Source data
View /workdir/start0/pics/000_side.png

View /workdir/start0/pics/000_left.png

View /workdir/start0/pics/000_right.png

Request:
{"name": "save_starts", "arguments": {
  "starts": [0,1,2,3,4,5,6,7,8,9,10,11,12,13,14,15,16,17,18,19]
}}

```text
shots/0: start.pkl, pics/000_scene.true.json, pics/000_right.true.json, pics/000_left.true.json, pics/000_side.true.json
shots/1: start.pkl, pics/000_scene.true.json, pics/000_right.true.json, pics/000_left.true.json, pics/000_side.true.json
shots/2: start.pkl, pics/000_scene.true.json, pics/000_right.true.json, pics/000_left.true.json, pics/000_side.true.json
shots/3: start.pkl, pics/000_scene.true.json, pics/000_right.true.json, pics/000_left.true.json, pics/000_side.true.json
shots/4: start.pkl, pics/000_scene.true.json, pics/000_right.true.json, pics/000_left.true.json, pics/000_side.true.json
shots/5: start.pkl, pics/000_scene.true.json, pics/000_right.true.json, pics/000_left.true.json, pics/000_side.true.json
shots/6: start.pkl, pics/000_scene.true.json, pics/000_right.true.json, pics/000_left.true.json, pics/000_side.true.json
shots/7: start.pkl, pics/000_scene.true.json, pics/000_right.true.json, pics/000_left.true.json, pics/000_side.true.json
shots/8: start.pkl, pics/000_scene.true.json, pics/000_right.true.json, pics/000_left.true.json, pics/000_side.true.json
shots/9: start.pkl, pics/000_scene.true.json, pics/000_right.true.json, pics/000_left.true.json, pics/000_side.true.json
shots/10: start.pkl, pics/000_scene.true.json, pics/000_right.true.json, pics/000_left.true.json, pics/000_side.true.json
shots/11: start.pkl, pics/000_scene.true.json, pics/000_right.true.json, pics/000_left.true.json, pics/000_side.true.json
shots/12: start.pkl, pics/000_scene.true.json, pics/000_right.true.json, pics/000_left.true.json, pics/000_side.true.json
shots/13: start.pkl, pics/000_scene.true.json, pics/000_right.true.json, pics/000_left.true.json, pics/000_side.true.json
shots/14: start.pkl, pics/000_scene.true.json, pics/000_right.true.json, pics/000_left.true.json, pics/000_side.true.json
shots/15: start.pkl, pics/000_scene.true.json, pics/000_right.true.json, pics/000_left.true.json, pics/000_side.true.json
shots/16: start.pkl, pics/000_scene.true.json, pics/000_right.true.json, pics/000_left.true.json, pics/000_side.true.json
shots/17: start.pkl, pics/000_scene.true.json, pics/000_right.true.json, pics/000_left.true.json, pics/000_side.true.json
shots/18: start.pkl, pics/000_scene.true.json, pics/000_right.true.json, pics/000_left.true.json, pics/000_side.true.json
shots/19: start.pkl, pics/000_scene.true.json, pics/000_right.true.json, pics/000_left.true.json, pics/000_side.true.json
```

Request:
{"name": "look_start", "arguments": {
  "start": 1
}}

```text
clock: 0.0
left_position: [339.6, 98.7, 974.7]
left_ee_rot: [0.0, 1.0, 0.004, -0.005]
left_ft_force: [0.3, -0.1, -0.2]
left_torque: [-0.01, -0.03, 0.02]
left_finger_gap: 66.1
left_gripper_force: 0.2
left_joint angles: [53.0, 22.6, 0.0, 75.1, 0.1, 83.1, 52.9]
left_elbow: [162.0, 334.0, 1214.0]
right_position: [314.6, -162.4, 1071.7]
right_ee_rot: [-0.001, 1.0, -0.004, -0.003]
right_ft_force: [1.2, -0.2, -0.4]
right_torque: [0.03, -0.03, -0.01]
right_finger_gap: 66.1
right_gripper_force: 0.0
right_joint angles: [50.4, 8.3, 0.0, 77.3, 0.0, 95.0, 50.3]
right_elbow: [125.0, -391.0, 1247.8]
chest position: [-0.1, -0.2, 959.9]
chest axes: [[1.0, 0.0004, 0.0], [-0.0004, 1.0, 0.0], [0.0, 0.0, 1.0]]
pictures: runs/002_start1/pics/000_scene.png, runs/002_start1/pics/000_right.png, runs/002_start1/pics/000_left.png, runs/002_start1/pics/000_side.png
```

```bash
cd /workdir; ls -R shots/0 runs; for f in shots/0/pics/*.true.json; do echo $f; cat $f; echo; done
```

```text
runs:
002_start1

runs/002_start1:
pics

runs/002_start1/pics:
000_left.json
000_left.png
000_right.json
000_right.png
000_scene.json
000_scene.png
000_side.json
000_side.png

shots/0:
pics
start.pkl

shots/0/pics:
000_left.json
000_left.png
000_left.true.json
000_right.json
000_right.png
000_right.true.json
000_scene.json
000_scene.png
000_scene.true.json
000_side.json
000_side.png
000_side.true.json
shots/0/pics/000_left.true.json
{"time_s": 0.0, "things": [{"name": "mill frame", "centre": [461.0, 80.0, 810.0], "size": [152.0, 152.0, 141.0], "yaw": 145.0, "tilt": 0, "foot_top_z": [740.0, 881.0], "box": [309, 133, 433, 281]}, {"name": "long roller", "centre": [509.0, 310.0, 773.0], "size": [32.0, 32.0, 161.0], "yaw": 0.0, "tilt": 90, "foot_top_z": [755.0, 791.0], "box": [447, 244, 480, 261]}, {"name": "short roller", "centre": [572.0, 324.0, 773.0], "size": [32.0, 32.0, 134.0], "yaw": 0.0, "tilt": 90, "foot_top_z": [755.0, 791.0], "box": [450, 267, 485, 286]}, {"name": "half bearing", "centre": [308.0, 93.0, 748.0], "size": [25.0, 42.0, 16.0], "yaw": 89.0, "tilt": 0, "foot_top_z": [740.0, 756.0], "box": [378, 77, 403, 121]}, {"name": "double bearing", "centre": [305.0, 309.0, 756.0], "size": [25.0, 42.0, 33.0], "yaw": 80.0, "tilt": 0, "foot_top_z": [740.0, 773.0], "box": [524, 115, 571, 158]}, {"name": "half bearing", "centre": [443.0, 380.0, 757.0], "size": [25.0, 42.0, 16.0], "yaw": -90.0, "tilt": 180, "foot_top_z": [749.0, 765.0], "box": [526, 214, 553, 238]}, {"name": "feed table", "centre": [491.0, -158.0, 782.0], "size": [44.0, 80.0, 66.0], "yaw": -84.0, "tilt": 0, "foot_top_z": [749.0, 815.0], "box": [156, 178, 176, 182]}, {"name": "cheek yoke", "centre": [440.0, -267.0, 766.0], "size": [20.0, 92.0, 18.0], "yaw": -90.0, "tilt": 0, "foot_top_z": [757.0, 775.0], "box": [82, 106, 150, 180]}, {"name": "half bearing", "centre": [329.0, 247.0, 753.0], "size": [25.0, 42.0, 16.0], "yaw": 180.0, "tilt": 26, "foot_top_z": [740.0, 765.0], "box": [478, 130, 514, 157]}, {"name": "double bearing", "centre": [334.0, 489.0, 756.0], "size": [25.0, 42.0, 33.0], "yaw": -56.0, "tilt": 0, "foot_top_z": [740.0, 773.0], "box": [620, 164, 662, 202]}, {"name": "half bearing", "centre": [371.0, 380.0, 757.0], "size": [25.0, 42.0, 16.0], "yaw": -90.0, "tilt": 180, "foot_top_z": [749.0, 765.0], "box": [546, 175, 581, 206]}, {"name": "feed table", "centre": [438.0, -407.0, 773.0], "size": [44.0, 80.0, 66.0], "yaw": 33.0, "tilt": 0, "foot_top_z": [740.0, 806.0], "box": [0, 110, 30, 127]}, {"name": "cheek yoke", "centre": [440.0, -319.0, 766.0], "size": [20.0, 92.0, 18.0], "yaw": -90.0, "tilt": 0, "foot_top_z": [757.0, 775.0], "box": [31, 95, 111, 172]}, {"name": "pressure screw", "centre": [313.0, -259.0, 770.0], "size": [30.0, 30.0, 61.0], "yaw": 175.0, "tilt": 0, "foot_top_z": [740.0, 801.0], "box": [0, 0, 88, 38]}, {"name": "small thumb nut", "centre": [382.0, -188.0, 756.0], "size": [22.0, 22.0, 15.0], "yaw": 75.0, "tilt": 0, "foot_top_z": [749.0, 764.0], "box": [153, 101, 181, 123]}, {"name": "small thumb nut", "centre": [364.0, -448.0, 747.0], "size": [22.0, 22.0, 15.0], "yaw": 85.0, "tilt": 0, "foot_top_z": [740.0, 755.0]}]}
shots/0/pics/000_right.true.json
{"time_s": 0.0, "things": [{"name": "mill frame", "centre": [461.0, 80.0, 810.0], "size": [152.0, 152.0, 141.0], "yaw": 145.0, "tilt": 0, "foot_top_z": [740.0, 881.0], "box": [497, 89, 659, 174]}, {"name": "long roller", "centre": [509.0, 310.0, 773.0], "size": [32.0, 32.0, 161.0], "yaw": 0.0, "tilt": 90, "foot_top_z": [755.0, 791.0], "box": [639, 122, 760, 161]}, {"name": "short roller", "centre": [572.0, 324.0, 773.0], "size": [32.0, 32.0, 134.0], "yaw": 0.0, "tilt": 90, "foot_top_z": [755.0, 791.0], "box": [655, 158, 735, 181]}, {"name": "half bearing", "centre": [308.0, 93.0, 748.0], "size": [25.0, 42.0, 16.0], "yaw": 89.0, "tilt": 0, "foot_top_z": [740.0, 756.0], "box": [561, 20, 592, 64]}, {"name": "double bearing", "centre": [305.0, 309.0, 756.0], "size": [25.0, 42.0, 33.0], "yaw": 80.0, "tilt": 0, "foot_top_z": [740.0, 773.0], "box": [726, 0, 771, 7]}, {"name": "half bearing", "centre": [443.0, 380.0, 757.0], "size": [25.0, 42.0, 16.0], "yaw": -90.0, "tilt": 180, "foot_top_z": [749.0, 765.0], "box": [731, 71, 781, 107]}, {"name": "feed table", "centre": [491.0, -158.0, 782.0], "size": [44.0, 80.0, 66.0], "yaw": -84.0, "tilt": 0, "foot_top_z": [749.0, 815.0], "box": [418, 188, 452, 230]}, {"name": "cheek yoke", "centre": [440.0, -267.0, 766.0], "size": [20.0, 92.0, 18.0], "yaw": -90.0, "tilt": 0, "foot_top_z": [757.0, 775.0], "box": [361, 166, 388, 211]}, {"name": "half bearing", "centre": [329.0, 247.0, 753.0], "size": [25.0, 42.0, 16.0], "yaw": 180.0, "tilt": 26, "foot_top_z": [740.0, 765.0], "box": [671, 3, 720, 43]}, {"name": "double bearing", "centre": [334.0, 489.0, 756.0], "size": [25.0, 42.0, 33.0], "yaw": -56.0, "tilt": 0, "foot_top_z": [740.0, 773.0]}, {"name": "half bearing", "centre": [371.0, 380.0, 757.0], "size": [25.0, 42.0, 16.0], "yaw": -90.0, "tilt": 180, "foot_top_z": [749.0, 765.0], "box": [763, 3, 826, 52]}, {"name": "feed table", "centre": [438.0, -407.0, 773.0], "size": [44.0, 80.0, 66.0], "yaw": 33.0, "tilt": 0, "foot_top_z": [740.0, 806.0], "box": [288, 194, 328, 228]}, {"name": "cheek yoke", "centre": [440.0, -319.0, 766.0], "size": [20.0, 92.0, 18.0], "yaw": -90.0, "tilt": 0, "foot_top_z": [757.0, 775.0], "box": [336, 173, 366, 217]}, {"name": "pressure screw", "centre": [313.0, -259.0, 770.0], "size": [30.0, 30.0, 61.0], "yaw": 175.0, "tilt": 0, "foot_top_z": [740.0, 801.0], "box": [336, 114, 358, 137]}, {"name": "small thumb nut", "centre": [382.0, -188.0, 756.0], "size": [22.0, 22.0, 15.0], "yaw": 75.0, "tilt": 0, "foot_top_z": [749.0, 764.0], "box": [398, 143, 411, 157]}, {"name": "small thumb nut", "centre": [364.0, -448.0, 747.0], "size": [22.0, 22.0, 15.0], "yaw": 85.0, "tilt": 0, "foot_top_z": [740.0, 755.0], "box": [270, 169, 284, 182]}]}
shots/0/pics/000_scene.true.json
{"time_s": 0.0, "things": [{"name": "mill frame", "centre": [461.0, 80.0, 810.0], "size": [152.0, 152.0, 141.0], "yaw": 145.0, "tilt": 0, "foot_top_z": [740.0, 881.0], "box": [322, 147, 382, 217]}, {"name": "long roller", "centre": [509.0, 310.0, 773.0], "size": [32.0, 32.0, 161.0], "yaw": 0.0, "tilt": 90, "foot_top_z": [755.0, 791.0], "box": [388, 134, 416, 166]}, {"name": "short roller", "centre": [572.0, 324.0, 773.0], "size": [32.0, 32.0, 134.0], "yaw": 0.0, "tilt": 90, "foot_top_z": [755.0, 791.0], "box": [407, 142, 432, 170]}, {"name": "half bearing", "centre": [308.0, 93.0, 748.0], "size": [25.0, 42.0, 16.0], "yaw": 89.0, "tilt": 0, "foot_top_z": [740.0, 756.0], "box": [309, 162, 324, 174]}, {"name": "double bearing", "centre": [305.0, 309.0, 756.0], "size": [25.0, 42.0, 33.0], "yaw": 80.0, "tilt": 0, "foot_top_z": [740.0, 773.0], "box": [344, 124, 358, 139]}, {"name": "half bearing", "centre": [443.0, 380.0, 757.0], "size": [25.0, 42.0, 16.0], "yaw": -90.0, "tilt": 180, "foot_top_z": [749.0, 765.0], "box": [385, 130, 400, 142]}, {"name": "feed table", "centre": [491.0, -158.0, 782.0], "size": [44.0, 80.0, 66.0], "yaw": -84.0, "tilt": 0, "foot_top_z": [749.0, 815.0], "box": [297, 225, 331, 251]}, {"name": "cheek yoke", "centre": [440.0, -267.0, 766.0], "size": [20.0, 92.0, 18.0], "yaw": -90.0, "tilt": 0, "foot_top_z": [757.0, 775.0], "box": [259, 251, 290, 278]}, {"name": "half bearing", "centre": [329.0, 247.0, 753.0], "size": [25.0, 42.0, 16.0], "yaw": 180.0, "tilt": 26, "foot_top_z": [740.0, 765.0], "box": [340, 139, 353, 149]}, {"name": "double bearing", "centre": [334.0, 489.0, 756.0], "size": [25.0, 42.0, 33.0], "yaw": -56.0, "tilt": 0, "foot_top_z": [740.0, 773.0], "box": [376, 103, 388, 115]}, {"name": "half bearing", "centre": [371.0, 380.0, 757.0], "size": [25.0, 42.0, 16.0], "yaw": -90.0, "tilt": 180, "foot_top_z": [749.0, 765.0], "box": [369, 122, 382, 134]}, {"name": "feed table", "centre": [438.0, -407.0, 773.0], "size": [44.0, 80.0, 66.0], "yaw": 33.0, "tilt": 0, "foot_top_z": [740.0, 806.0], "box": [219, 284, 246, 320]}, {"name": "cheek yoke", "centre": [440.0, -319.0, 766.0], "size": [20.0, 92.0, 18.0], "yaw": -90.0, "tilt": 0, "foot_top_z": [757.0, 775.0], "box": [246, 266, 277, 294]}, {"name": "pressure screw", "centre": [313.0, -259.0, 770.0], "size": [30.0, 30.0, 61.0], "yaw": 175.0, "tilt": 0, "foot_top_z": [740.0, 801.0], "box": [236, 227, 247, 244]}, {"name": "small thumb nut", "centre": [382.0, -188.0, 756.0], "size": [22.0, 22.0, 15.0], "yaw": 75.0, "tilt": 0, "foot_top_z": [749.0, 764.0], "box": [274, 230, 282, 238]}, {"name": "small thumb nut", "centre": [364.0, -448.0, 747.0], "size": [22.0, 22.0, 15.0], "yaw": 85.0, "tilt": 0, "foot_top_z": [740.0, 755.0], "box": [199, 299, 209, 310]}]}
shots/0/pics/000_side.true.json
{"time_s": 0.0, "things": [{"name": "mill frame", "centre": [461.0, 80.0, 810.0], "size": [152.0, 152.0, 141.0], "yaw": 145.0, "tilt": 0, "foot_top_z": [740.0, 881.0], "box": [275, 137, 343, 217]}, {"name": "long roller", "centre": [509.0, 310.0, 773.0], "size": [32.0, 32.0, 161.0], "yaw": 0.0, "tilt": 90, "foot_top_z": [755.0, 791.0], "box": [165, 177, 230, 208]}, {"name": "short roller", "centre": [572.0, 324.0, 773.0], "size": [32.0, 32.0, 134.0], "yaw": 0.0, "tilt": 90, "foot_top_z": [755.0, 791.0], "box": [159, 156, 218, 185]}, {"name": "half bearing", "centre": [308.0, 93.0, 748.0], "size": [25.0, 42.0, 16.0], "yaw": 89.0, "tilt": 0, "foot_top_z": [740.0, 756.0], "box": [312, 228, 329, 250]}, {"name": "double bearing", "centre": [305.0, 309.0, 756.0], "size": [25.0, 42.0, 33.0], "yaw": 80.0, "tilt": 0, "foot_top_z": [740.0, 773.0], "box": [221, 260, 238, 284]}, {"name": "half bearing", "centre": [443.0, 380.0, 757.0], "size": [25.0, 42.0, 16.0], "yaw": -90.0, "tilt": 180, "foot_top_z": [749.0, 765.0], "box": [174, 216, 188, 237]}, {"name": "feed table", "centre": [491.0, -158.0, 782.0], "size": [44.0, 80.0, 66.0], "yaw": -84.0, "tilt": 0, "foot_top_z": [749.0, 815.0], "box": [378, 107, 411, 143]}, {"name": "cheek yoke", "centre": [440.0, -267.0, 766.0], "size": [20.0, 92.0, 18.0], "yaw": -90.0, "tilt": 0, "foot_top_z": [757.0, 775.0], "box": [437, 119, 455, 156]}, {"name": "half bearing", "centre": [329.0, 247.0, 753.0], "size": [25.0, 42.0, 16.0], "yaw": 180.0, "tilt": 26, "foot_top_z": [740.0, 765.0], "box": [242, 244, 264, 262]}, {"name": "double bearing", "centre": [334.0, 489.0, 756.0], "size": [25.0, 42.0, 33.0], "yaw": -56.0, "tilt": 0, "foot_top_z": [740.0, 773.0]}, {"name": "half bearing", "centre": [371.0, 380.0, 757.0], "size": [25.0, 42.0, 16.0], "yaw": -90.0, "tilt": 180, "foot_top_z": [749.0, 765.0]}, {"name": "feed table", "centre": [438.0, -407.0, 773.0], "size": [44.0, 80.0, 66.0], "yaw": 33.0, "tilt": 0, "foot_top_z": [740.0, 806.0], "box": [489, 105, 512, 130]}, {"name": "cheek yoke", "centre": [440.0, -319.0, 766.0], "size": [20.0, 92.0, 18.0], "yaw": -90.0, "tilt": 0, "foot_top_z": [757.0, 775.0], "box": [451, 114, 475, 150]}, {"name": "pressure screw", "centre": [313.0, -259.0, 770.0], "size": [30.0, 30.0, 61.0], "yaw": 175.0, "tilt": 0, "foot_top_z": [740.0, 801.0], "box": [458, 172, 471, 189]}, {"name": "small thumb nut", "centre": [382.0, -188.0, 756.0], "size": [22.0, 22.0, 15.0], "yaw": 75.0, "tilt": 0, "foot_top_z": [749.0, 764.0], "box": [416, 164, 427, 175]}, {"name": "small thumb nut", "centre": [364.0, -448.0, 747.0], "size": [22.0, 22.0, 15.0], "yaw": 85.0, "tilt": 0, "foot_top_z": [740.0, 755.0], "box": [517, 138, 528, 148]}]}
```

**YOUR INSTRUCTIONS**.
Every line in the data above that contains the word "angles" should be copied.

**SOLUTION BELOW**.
left_joint angles: [53.0, 22.6, 0.0, 75.1, 0.1, 83.1, 52.9]
right_joint angles: [50.4, 8.3, 0.0, 77.3, 0.0, 95.0, 50.3]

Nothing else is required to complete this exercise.